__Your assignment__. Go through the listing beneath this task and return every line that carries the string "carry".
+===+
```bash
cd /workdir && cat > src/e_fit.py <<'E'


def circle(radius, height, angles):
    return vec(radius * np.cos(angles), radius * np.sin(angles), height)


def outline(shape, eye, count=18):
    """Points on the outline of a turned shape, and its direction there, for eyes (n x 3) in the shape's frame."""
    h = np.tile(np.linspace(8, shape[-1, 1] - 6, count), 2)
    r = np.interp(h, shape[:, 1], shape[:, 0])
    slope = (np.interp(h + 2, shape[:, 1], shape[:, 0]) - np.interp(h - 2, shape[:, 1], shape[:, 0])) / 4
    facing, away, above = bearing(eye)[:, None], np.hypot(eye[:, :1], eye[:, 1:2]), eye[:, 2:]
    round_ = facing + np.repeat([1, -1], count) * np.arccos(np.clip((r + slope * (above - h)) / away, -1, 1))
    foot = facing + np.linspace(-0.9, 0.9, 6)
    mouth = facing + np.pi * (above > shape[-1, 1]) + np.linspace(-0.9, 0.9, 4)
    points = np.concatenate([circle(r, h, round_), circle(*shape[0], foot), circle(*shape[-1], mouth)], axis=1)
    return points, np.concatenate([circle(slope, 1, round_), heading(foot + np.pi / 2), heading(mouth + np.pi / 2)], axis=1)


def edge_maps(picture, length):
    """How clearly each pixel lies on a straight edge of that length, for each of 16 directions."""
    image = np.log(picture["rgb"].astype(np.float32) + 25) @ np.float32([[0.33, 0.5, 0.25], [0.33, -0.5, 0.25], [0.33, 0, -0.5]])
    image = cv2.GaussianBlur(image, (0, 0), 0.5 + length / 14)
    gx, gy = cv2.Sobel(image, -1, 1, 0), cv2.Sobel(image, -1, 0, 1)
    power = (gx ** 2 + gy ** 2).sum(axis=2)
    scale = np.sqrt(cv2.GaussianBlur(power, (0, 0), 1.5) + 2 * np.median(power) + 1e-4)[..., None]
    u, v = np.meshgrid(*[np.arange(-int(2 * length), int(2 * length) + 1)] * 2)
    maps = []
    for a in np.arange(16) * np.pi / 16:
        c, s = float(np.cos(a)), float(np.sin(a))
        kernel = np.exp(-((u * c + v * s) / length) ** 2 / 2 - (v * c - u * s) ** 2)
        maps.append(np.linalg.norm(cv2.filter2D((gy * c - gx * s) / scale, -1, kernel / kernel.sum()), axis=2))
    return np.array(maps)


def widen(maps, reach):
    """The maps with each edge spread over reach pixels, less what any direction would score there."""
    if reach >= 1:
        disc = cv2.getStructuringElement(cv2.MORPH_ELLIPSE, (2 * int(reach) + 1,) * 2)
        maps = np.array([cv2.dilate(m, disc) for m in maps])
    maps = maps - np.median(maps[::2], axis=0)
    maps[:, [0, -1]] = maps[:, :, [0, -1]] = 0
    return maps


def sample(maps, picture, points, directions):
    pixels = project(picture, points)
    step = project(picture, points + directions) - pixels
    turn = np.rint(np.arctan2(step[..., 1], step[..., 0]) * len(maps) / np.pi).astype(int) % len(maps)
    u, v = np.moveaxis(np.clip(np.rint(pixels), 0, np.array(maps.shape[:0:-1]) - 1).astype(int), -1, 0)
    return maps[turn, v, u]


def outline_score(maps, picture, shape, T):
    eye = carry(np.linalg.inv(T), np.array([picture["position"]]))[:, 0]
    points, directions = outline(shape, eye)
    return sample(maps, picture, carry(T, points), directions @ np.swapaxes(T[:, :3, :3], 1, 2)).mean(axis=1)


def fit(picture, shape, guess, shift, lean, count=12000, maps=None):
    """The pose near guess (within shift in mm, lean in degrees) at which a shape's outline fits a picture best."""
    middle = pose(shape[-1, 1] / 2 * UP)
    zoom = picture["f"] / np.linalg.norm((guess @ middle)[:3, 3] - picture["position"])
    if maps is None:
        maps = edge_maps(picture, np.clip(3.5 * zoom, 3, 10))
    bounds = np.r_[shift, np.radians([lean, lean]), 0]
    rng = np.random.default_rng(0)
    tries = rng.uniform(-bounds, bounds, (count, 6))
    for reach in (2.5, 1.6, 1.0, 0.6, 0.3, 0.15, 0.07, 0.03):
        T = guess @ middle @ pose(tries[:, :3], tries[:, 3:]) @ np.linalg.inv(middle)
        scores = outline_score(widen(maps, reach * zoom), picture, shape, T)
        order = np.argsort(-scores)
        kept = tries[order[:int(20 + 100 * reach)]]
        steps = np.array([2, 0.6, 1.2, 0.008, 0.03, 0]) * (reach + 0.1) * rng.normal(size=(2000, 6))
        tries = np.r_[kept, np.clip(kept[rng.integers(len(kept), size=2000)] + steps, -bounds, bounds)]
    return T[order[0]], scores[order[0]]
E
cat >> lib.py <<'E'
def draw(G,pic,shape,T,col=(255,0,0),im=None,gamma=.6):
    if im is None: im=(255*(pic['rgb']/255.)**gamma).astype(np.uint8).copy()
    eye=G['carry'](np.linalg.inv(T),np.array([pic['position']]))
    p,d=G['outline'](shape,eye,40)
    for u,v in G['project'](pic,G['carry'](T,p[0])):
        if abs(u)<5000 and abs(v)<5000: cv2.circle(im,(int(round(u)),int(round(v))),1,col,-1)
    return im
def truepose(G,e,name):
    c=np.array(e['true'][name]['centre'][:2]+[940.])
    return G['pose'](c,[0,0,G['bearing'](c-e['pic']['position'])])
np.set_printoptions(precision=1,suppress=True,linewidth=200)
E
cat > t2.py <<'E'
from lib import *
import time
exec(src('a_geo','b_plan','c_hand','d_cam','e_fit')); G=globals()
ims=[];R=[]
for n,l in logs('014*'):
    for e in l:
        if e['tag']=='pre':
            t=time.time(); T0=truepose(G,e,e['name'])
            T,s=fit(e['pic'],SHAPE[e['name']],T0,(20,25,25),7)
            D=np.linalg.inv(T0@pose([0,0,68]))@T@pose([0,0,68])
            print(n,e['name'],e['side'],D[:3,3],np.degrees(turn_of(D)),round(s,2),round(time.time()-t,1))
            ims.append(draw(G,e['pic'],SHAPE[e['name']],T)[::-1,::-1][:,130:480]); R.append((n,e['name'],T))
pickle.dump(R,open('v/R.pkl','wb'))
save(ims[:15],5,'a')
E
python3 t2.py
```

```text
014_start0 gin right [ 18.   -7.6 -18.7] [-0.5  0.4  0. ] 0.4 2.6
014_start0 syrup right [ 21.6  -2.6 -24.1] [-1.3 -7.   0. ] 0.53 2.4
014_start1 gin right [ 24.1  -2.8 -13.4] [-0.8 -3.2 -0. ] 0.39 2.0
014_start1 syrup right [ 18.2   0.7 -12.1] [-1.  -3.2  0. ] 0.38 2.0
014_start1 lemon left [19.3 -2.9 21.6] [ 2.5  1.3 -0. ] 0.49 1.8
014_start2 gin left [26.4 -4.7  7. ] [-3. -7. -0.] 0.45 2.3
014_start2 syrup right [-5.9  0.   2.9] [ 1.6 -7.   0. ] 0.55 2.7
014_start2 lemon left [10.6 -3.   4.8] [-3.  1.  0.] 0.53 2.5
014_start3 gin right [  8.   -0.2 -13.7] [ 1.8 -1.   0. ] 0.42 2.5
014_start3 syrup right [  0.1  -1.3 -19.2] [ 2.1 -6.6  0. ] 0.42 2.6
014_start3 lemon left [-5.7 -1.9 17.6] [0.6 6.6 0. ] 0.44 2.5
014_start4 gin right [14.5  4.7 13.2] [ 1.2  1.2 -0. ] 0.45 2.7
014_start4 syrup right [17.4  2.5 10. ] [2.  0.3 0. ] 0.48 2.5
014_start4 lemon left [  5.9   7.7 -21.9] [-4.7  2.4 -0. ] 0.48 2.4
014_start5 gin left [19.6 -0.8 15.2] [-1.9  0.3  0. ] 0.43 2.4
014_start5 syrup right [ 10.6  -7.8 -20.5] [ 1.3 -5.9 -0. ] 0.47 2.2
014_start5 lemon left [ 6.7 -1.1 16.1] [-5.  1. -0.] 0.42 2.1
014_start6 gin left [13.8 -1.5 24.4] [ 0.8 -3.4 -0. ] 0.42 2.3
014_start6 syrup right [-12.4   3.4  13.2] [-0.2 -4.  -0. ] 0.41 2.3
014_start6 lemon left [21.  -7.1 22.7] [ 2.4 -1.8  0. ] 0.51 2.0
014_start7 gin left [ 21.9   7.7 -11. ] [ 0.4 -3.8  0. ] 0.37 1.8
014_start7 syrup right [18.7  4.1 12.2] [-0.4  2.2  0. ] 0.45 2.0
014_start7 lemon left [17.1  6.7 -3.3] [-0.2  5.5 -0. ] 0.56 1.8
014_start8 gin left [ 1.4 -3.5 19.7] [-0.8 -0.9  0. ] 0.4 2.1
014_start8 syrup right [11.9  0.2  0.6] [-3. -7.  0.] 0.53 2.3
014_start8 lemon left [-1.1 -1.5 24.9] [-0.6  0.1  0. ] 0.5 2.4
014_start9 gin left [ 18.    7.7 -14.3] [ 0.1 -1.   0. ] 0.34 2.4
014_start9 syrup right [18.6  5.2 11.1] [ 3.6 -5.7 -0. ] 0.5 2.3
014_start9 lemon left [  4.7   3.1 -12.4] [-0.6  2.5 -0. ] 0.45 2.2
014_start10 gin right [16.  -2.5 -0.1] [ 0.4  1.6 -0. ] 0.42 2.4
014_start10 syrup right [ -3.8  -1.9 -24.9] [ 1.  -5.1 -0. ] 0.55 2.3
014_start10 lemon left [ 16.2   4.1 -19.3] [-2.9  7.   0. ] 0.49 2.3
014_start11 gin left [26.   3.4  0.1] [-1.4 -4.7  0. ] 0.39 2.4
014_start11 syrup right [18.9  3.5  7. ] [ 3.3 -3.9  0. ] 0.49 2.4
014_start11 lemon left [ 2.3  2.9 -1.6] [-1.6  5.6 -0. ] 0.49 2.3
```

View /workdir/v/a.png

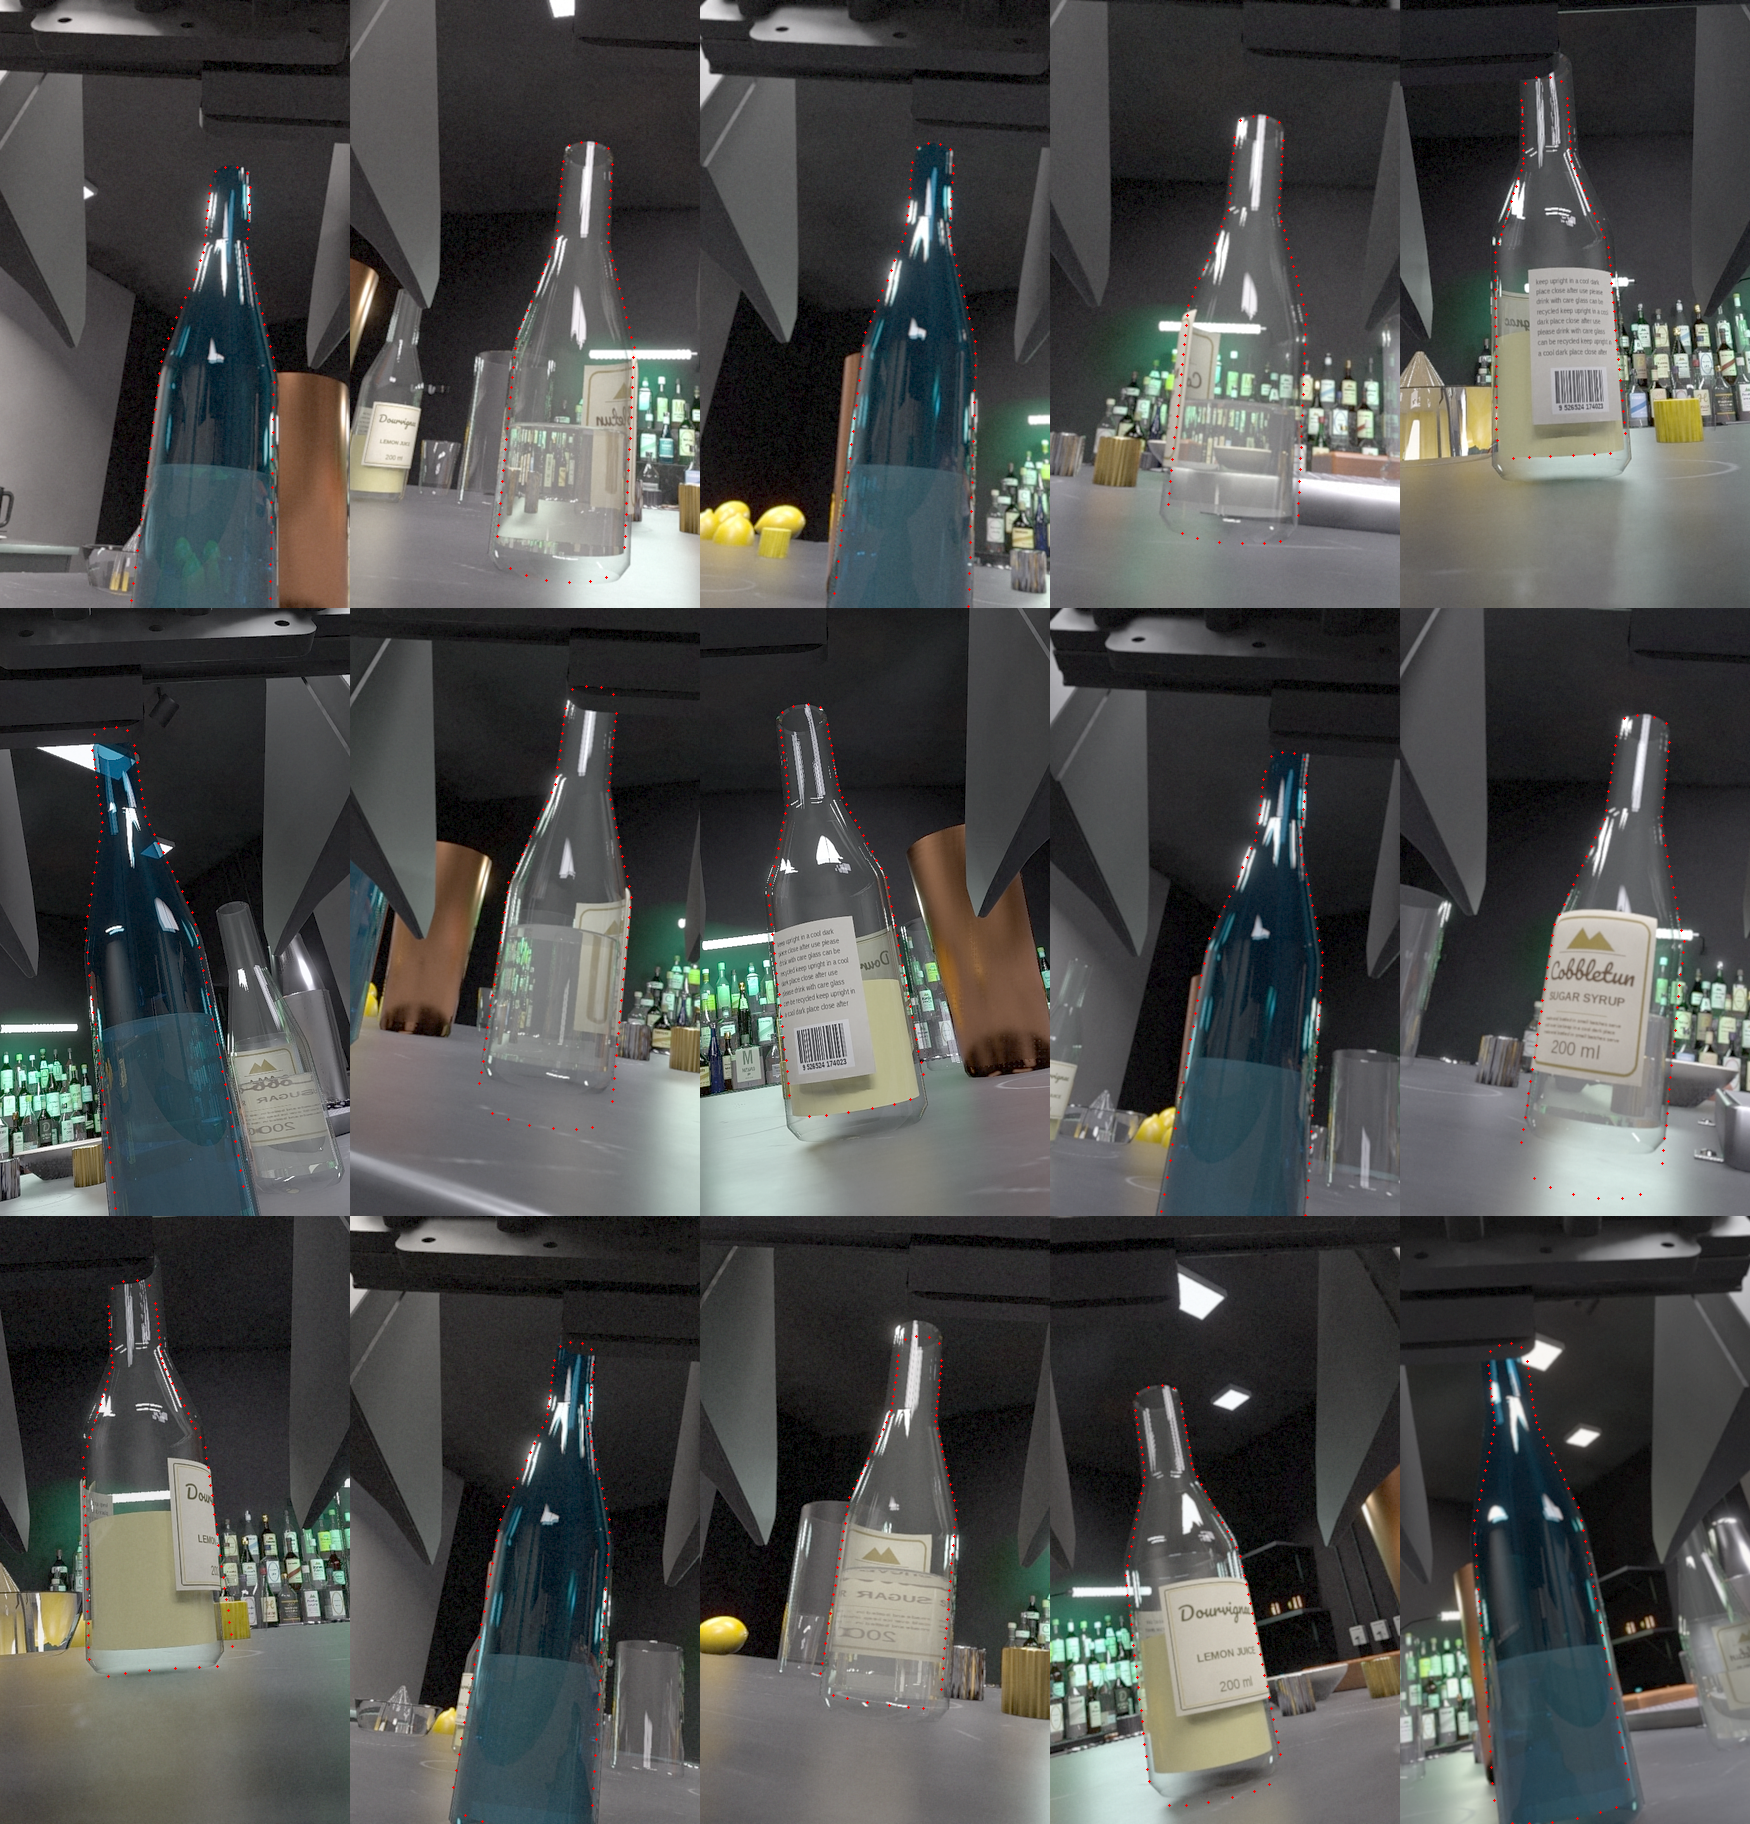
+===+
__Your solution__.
    eye = carry(np.linalg.inv(T), np.array([picture["position"]]))[:, 0]
    return sample(maps, picture, carry(T, points), directions @ np.swapaxes(T[:, :3, :3], 1, 2)).mean(axis=1)
    eye=G['carry'](np.linalg.inv(T),np.array([pic['position']]))
    for u,v in G['project'](pic,G['carry'](T,p[0])):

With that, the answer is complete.